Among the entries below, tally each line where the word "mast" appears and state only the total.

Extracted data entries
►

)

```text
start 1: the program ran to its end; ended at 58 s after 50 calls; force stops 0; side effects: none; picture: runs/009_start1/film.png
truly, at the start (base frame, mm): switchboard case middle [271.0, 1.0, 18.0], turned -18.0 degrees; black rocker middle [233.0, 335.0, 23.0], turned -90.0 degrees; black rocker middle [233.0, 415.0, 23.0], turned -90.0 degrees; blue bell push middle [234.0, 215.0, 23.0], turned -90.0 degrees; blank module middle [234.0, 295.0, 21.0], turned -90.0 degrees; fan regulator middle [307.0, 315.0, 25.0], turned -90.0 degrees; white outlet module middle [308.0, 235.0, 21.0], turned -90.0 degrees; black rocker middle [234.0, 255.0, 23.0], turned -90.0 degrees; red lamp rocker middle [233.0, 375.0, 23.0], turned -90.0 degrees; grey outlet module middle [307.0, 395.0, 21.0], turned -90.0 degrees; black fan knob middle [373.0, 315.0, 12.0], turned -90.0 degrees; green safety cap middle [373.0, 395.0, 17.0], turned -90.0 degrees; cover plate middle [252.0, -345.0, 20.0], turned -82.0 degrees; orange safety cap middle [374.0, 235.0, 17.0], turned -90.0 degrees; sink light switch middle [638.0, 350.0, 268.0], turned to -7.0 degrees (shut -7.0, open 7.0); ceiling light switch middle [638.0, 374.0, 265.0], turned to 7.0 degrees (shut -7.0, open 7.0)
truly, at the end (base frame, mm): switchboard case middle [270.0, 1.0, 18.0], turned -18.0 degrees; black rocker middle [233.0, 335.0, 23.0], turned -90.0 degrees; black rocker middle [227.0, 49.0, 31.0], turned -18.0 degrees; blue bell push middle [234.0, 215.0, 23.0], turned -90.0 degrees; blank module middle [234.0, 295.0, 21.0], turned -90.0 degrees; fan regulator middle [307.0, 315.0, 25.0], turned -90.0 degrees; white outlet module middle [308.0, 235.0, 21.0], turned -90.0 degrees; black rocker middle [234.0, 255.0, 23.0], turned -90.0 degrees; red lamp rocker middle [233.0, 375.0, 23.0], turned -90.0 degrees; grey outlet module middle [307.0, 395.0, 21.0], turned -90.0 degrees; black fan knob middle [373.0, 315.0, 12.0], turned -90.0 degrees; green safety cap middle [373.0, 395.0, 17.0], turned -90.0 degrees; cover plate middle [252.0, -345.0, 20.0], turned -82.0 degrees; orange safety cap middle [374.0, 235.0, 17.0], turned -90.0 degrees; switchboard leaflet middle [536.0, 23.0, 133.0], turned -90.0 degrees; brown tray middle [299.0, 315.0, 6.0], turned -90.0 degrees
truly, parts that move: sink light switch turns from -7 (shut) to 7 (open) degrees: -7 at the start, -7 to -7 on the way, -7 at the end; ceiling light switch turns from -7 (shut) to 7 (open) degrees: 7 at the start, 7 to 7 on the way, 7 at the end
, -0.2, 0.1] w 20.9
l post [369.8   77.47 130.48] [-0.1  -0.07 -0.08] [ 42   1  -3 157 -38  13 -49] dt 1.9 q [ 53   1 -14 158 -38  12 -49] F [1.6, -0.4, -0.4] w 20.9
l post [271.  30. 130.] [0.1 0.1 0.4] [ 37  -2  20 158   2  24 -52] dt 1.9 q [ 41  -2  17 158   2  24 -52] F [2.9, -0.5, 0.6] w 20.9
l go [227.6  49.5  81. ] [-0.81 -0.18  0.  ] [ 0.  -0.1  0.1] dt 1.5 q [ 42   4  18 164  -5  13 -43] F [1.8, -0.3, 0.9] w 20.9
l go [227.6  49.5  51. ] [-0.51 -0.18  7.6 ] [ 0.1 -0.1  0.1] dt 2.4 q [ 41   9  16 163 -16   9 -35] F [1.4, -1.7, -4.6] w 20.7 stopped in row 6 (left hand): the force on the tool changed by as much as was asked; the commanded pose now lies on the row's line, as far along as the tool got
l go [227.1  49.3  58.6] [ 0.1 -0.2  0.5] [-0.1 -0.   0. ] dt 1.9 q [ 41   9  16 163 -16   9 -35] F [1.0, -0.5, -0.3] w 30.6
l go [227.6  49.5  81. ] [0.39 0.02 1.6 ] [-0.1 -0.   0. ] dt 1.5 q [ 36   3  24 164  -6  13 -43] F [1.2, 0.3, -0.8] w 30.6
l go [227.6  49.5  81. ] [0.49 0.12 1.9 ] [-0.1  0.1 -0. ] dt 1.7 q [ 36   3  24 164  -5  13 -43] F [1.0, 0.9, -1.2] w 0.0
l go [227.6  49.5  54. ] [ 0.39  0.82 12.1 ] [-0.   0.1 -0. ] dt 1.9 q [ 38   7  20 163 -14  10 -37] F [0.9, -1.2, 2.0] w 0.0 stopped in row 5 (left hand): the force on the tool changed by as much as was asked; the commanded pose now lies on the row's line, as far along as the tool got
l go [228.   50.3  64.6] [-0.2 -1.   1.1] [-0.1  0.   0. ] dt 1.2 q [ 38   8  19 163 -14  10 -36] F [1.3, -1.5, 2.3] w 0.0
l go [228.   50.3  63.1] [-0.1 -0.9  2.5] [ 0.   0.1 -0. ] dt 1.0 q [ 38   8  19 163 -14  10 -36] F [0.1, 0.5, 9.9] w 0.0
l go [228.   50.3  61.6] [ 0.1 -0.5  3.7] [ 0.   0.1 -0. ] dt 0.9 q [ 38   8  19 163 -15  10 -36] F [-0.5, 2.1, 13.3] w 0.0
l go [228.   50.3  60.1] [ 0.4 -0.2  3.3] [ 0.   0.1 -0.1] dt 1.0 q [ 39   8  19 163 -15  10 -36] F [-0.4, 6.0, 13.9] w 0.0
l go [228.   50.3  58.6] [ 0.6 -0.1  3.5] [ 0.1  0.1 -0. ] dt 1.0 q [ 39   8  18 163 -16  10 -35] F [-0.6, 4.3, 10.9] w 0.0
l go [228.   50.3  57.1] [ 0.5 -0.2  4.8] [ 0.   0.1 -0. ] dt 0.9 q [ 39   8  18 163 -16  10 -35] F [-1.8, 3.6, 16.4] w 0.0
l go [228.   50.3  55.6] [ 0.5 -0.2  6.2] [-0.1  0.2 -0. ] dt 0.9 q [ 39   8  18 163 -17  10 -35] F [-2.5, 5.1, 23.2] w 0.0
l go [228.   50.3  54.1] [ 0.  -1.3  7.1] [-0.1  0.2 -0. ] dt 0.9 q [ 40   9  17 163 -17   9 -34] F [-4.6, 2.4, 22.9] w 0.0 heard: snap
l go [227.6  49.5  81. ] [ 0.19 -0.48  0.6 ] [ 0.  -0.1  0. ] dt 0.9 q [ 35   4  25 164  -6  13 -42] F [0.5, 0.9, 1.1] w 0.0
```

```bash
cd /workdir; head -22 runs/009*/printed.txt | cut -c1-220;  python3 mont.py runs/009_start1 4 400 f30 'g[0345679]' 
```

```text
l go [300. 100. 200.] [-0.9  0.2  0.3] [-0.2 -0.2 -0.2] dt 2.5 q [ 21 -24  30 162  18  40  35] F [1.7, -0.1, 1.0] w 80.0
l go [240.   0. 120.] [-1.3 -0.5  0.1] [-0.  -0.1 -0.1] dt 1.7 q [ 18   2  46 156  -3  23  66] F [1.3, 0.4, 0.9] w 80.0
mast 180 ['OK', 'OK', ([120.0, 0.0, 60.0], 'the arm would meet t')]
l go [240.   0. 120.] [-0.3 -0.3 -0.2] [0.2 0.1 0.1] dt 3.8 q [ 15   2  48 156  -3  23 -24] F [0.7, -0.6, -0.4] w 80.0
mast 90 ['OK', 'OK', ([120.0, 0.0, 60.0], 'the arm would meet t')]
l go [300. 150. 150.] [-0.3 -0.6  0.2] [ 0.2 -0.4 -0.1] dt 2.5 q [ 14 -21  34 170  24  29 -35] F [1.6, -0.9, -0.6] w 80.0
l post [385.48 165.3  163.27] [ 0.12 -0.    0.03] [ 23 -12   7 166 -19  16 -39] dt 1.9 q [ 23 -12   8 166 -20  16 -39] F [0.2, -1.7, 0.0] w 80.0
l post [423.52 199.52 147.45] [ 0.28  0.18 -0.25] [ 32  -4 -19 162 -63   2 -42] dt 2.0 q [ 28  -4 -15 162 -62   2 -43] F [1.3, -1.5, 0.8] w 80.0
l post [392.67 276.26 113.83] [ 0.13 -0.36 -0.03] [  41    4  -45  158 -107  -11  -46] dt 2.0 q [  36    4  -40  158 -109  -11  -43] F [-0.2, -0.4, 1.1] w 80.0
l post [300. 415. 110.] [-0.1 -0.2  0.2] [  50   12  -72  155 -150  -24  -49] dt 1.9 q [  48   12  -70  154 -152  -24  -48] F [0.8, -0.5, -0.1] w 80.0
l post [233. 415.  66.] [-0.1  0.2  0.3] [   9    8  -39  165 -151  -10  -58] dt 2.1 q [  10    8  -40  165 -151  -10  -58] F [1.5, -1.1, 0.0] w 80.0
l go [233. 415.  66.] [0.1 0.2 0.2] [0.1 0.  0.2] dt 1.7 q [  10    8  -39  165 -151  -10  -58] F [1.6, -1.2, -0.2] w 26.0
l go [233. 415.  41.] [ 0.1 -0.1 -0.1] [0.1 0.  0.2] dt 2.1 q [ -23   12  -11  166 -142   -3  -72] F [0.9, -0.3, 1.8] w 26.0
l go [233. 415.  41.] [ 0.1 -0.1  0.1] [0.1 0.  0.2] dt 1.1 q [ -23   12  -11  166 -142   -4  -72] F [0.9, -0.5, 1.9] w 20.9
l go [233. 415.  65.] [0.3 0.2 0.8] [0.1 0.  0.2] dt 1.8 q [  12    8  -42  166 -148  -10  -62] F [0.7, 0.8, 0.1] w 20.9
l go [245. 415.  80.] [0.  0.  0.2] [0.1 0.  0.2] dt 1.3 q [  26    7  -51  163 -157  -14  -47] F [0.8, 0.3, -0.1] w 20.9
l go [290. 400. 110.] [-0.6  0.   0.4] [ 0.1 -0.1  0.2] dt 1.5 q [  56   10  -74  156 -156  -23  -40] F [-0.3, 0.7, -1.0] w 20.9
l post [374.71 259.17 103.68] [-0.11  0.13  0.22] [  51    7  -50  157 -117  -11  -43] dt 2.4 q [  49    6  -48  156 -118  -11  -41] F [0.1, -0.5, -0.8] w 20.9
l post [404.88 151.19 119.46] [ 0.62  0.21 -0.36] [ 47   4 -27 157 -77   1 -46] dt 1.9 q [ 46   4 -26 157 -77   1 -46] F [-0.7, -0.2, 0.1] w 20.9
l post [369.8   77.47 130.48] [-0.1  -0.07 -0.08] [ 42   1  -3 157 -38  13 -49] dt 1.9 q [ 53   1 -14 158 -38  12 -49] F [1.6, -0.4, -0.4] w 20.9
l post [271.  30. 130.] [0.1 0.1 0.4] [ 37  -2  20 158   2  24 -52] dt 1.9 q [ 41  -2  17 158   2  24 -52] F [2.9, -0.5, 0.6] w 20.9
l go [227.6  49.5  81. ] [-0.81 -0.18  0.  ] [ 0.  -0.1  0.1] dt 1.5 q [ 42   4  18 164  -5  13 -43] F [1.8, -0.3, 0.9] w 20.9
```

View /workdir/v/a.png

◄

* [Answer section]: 2